Los hijos de la intemperie

Por Velia María Áurea Hontoria Álvarez

Papá: hace unos días pensé más en ti. Sentí ese escalofrió sentenciado el viejo augurio del ahora sí nos vamos a derrumbar. Entonces, respiré y, te miré bajar los lentes, levantando suavemente la mirada con esos ojos verde agua.
—Son los tiempos que nos tocaron vivir… ahora nos toca inventar.
Español de origen, y desde el Brasil llegaste a México lleno de ilusiones, decidido a no fallar. Sobre los años setenta, cuando tibias estaban las heridas del 68 reacomodándonos del orgullo de unas Olimpiadas, tu pensabas diferente y en esta hermosa Puerta de Oro del Bajío cuando hablar de acero sonaba a sembrar barcos en un maizal viste futuro donde los demás veían riesgo. Decidiste instalar el primer laminador del Bajío. No compraste una casa —seguimos de renta varios años más— y la charchina azul era nuestra calandria de lujo.
Sin dudarlo, tomaste créditos de avío para traer góndolas de chatarra. De aquella basura hacías solera, que tu jurabas mantequilla. Junto a hombres de labranza, declaraste un nuevo principio de vida. Otros como tú se hacían empresarios empeñando la palabra y vendiendo el automóvil para completar una nómina. Matrimonios que trabajaban juntos, familias enteras atendiendo el negocio desde la limpieza hasta la cobranza; cocheras donde se aprendía a fabricar lo que importar resultaba imposible. Danzaban por las calles enormes portafolios de piel, hombres caminando bajo el sol tocando puertas una por una; sin celulares, sin Google maps, había ingenio, necesidad y ganas.

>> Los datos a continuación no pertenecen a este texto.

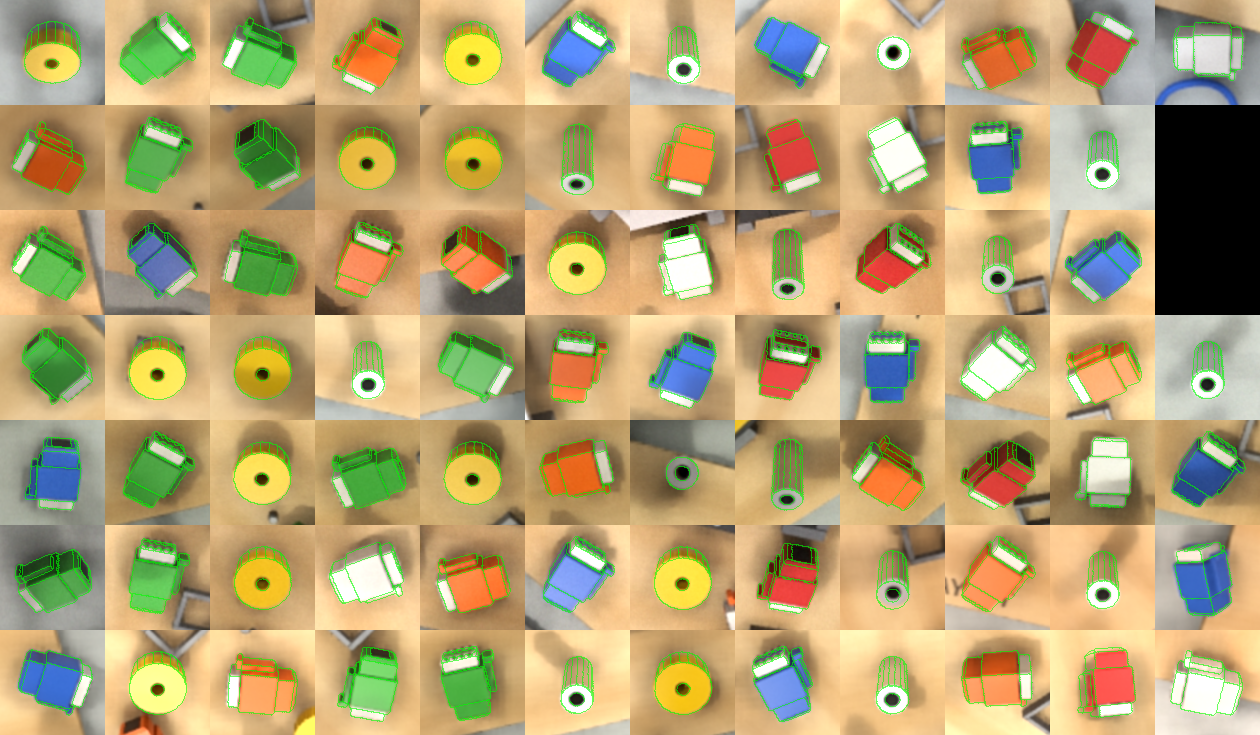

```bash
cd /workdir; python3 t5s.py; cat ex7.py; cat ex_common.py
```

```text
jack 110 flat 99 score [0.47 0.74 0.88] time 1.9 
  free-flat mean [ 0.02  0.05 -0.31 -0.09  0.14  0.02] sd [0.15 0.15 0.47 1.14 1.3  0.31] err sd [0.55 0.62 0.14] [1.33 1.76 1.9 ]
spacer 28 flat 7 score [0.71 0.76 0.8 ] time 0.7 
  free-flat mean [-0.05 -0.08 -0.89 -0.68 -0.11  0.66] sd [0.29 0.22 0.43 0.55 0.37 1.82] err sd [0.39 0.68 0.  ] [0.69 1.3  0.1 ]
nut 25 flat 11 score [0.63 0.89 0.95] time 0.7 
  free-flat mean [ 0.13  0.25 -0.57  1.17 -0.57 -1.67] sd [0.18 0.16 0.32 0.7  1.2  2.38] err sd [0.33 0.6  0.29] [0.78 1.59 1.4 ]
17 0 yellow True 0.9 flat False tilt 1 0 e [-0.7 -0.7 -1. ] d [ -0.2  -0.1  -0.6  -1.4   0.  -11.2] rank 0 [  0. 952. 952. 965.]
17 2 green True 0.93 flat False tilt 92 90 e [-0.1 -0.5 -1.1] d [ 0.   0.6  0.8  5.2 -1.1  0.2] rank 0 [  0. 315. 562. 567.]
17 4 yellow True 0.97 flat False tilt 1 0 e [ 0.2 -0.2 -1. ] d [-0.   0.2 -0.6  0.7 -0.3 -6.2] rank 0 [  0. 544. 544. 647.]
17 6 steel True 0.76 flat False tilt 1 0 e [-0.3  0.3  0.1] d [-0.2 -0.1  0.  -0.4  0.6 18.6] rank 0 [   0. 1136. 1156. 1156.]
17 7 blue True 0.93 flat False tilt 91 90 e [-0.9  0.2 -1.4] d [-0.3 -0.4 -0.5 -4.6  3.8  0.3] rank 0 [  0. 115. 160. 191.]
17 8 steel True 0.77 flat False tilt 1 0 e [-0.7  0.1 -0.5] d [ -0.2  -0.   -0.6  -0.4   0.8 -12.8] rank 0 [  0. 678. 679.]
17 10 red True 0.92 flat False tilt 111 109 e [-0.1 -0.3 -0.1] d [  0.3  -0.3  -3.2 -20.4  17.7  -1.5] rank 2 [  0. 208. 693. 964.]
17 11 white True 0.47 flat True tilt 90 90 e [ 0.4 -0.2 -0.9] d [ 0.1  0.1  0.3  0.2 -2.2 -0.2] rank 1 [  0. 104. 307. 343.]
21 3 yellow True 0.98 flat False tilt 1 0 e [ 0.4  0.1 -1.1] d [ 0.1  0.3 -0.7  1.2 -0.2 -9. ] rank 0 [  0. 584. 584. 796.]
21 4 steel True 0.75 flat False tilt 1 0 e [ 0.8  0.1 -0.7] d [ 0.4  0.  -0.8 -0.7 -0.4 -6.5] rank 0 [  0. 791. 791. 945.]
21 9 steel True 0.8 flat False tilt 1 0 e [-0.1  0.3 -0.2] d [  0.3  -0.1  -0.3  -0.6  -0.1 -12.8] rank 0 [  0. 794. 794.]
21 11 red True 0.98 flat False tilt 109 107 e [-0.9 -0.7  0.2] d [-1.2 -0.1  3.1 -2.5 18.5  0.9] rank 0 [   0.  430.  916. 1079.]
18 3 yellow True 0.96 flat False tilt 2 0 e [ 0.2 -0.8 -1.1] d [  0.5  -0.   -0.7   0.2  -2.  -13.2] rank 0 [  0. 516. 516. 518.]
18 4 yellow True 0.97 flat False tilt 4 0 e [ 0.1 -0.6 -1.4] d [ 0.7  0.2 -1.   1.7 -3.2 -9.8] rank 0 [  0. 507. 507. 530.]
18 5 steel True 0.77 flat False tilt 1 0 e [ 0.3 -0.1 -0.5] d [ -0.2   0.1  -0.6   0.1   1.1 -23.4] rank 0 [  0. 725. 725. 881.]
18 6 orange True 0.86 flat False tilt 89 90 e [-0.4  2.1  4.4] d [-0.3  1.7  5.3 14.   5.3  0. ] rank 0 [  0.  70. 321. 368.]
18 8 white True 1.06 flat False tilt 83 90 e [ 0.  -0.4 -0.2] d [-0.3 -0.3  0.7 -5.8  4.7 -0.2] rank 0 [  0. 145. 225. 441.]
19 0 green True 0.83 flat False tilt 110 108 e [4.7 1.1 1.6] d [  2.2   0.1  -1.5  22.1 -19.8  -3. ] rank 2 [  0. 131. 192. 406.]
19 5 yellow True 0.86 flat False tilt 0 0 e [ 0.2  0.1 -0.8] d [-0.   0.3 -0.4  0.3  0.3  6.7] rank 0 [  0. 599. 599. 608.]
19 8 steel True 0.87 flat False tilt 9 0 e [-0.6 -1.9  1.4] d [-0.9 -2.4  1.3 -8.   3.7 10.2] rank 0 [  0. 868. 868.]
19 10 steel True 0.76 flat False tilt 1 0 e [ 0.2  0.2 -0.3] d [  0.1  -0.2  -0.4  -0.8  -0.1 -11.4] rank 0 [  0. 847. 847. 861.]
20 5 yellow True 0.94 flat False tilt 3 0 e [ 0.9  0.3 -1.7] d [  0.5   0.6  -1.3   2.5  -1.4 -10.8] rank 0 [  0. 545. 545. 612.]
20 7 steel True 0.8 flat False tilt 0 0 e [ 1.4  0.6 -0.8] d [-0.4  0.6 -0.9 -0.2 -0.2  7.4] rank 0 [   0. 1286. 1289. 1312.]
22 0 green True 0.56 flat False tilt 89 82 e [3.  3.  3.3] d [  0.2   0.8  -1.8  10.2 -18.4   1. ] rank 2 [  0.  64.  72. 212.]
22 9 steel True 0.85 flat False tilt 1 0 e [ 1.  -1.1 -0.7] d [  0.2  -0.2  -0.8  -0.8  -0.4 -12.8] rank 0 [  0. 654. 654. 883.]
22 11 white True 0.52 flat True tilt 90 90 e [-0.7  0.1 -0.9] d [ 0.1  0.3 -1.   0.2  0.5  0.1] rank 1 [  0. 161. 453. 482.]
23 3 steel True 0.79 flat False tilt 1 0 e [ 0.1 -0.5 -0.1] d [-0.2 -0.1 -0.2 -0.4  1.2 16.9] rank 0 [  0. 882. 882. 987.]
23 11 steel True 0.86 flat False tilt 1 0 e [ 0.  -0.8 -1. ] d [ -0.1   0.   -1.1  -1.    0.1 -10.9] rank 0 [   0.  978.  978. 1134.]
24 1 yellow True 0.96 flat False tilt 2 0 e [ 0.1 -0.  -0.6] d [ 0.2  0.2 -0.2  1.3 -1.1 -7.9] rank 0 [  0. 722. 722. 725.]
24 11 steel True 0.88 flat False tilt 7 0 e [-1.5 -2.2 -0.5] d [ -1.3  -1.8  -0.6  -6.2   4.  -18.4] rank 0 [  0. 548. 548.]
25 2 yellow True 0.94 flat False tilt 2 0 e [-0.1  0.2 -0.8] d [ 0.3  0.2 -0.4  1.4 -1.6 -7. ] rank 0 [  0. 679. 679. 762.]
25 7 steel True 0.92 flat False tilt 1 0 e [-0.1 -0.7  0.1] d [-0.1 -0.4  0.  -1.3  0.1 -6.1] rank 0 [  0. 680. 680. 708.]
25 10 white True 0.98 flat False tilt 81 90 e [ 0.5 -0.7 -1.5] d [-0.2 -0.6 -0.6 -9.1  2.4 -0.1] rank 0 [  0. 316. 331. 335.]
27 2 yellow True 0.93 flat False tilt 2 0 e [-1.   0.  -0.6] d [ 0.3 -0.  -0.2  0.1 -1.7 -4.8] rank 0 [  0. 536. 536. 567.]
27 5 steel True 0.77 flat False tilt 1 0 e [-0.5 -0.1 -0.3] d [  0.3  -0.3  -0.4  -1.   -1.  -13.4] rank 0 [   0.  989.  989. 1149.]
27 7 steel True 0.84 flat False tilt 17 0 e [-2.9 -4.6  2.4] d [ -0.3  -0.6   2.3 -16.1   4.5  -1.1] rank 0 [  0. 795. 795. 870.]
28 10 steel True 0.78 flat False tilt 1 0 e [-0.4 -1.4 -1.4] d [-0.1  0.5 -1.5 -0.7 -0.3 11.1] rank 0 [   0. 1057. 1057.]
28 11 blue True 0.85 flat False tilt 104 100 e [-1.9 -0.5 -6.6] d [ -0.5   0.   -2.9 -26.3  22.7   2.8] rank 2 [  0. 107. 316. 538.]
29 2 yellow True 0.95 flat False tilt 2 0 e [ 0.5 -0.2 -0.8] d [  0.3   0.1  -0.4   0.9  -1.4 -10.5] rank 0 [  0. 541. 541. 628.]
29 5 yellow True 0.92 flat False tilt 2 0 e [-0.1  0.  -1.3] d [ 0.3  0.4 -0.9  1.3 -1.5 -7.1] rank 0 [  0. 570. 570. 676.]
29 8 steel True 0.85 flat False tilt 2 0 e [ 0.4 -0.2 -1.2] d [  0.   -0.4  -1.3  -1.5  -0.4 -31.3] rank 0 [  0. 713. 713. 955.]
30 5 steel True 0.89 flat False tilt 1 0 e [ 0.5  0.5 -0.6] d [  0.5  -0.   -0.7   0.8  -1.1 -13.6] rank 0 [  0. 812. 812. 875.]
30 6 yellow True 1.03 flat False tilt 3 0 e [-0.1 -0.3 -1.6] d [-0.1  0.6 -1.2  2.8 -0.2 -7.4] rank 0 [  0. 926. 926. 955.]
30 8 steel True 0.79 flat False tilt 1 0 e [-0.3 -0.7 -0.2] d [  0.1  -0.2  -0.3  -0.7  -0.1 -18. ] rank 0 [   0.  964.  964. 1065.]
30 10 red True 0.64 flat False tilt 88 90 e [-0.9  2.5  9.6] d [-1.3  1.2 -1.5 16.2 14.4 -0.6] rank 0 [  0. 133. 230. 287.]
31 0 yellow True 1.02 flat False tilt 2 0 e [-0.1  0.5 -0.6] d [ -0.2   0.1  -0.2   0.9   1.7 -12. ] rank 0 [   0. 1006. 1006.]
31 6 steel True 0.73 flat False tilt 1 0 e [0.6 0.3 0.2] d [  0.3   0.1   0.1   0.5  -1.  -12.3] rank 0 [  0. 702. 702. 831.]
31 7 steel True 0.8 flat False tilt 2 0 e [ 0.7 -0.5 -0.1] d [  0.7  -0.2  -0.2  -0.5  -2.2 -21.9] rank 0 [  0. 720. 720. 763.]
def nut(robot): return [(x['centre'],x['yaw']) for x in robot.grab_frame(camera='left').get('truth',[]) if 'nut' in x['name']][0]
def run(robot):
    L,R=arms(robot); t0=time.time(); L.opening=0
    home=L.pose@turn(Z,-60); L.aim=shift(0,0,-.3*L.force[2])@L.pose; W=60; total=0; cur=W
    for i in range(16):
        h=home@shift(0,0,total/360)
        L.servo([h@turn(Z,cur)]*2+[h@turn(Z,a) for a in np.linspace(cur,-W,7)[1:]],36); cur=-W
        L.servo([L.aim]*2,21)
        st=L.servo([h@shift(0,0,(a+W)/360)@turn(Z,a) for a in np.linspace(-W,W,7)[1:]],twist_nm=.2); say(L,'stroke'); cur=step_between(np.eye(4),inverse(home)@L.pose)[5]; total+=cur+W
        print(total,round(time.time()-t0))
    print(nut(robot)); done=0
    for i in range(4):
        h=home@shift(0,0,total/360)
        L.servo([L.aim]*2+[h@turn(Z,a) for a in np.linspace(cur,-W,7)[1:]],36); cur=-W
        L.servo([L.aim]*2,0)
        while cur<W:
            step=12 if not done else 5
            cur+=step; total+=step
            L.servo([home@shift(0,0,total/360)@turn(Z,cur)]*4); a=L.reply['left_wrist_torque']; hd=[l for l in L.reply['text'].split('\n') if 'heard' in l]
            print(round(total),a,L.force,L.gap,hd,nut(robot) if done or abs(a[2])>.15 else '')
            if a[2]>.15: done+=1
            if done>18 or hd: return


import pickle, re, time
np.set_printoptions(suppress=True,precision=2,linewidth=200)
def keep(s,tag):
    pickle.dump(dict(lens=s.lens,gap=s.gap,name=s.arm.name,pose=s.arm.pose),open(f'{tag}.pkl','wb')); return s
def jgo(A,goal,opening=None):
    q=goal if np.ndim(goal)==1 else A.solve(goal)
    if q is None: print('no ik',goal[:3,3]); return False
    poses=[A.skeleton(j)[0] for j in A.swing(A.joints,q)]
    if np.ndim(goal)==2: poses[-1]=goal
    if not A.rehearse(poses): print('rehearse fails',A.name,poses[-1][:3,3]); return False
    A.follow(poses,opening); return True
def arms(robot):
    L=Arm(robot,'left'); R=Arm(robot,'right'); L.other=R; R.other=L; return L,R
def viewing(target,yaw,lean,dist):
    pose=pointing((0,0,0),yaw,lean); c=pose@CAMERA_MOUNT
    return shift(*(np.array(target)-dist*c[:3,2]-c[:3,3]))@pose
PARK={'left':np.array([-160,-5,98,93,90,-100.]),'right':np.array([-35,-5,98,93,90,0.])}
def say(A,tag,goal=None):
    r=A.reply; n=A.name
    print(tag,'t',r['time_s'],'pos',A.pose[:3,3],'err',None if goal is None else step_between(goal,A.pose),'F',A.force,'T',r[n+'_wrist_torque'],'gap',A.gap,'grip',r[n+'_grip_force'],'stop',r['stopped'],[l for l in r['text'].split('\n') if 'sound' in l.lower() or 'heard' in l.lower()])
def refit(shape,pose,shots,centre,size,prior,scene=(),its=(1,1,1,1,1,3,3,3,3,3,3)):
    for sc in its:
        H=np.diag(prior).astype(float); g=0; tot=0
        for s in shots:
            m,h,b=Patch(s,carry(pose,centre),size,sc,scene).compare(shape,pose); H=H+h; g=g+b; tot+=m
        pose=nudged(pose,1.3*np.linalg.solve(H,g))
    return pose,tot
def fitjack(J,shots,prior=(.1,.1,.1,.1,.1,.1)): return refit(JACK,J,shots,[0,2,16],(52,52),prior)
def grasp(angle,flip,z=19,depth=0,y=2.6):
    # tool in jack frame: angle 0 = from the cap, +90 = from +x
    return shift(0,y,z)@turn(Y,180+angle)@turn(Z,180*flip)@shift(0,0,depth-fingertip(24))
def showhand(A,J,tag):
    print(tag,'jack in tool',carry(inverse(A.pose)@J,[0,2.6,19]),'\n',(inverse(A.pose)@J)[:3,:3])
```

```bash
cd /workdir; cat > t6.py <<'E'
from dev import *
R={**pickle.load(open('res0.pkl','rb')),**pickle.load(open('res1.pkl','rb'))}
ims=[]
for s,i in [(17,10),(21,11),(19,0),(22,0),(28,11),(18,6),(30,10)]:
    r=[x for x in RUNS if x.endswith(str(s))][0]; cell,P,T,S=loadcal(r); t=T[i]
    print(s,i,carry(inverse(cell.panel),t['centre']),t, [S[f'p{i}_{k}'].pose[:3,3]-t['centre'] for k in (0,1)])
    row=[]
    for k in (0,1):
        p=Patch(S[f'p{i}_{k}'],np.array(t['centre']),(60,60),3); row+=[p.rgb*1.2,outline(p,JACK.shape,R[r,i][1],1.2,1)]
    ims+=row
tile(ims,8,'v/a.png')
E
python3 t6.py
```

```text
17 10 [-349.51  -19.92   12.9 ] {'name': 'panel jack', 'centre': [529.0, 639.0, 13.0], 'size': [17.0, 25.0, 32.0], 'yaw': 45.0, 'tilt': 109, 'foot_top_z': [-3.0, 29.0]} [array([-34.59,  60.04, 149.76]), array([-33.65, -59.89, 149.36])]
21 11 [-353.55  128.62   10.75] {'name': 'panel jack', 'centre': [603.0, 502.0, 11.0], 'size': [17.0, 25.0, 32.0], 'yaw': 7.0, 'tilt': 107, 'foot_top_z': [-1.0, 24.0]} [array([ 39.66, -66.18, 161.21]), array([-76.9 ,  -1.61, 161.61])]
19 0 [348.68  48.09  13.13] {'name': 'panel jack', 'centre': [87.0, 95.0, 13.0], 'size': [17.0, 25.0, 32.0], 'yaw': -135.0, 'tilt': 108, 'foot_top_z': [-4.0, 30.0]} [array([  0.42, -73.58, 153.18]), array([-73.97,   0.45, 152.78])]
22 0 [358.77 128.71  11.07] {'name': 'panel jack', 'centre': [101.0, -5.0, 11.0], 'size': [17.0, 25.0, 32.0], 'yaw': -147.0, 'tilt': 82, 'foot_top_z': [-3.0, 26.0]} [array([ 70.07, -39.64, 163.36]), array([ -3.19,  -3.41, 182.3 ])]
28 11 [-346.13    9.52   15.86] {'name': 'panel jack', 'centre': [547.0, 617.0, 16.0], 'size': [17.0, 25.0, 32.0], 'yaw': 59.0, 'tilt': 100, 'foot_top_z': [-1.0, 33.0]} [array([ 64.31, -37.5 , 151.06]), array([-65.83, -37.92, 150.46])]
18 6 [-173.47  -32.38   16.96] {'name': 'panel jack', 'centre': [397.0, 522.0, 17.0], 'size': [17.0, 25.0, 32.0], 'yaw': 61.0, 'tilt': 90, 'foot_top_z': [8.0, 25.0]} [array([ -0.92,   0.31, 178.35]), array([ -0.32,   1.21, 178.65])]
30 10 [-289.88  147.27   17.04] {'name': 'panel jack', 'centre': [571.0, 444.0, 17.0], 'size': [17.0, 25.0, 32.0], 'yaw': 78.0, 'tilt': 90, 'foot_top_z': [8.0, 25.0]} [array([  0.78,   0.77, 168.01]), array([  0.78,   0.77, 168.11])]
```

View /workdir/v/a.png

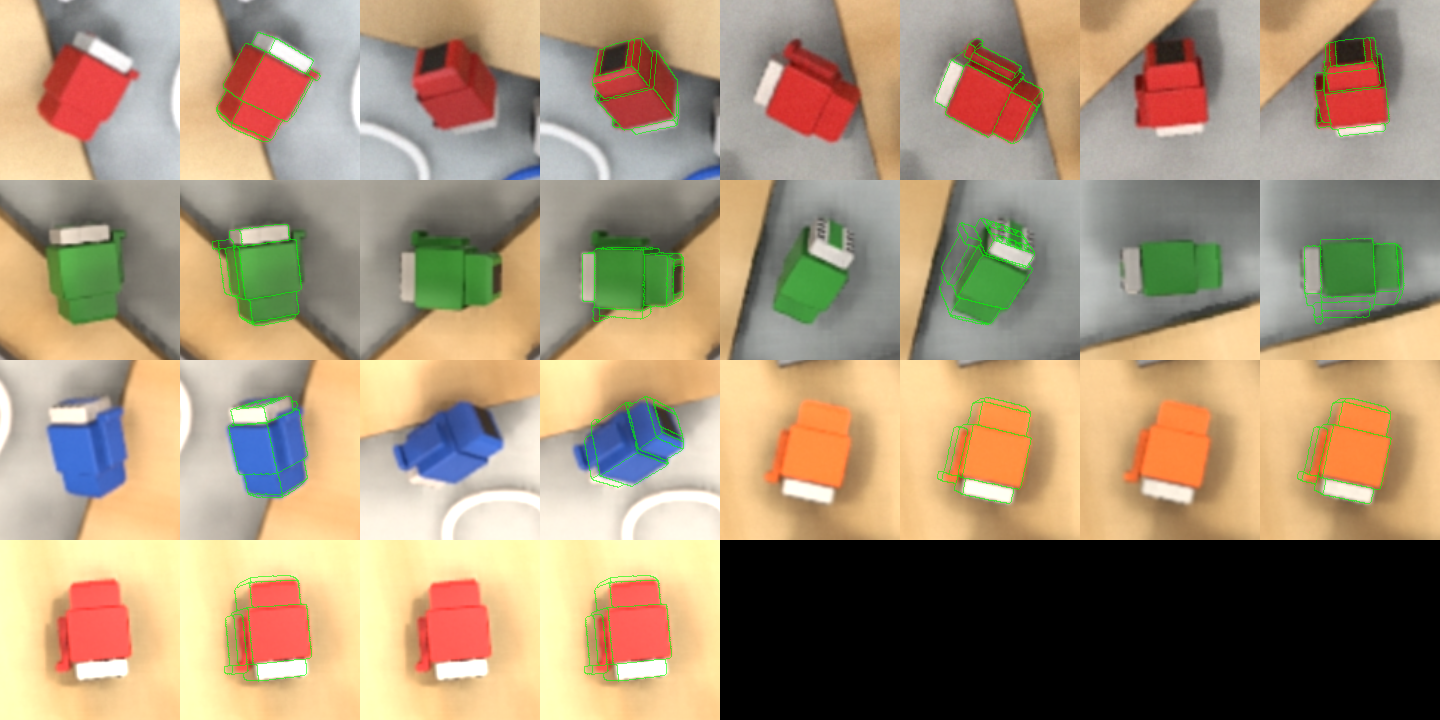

Tal vez por eso nunca aprendimos a esperar tiempos perfectos. Crecimos entendiendo que los tratados ayudan, los gobiernos facilitan y los mercados entusiasman, pero ninguna empresa se sostiene sobre decretos. Los cimientos siempre los termina poniendo alguien dispuesto a dormir poco, equivocarse mucho en un sempiterno volver a empezar.
Contigo y a los años conocí las devaluaciones cuando los periódicos aun olían a tinta fresca. Pagué tasas de interés como castigo divino. Viví la nacionalización de la banca, colapsos con nombre de semana, pandemias, apagones y carreteras bloqueadas. Y hoy, persisto en una inseguridad que insiste en ponerle precio al trabajo honrado.
No me educaste en algodones crecí en la lluvia y sin filtros solares. Sé arreglar un casete con un lápiz y, si algo se rompe, rendirse no es opción. Sé de insomnios eternos por esa máquina que no funciona o por esa persona que no suma, y entiendo perfectamente aquellos silencios en los que parecías irte a otra galaxia.
Me enseñaste a responder a mis obligaciones: cumplirle al cliente y atender las necesidades de mis colaboradores antes que las mías. Sé librar una batalla en el campo que me pongan.
Te forjaste en la tormenta y quizá por eso las vivo y respiro, pues sé que ningún barco llega a puerto porque el mar se conduela. Arriba porque alguien decidió no soltar el timón o se fue, como tú, con las botas puestas.
Reconozco al enemigo. No son los aranceles ni las firmas. Creo que te hubieras reído y habrías inventado chistes al respecto. Me dirías que el enemigo tiene otro rostro: el de la corrupción que ya parece icónica envuelta en esa fragilidad moderna, tan sofisticada como estéril.
Y sí, el viento afila sus dientes, más no esperaré a que deje de llover para sembrar, hundiré los brazos en el lodo, porque no nos heredaste certezas me diste cátedra para construir presente a la intemperie y porqué sé que no se puede extrañar a quien vive conmigo.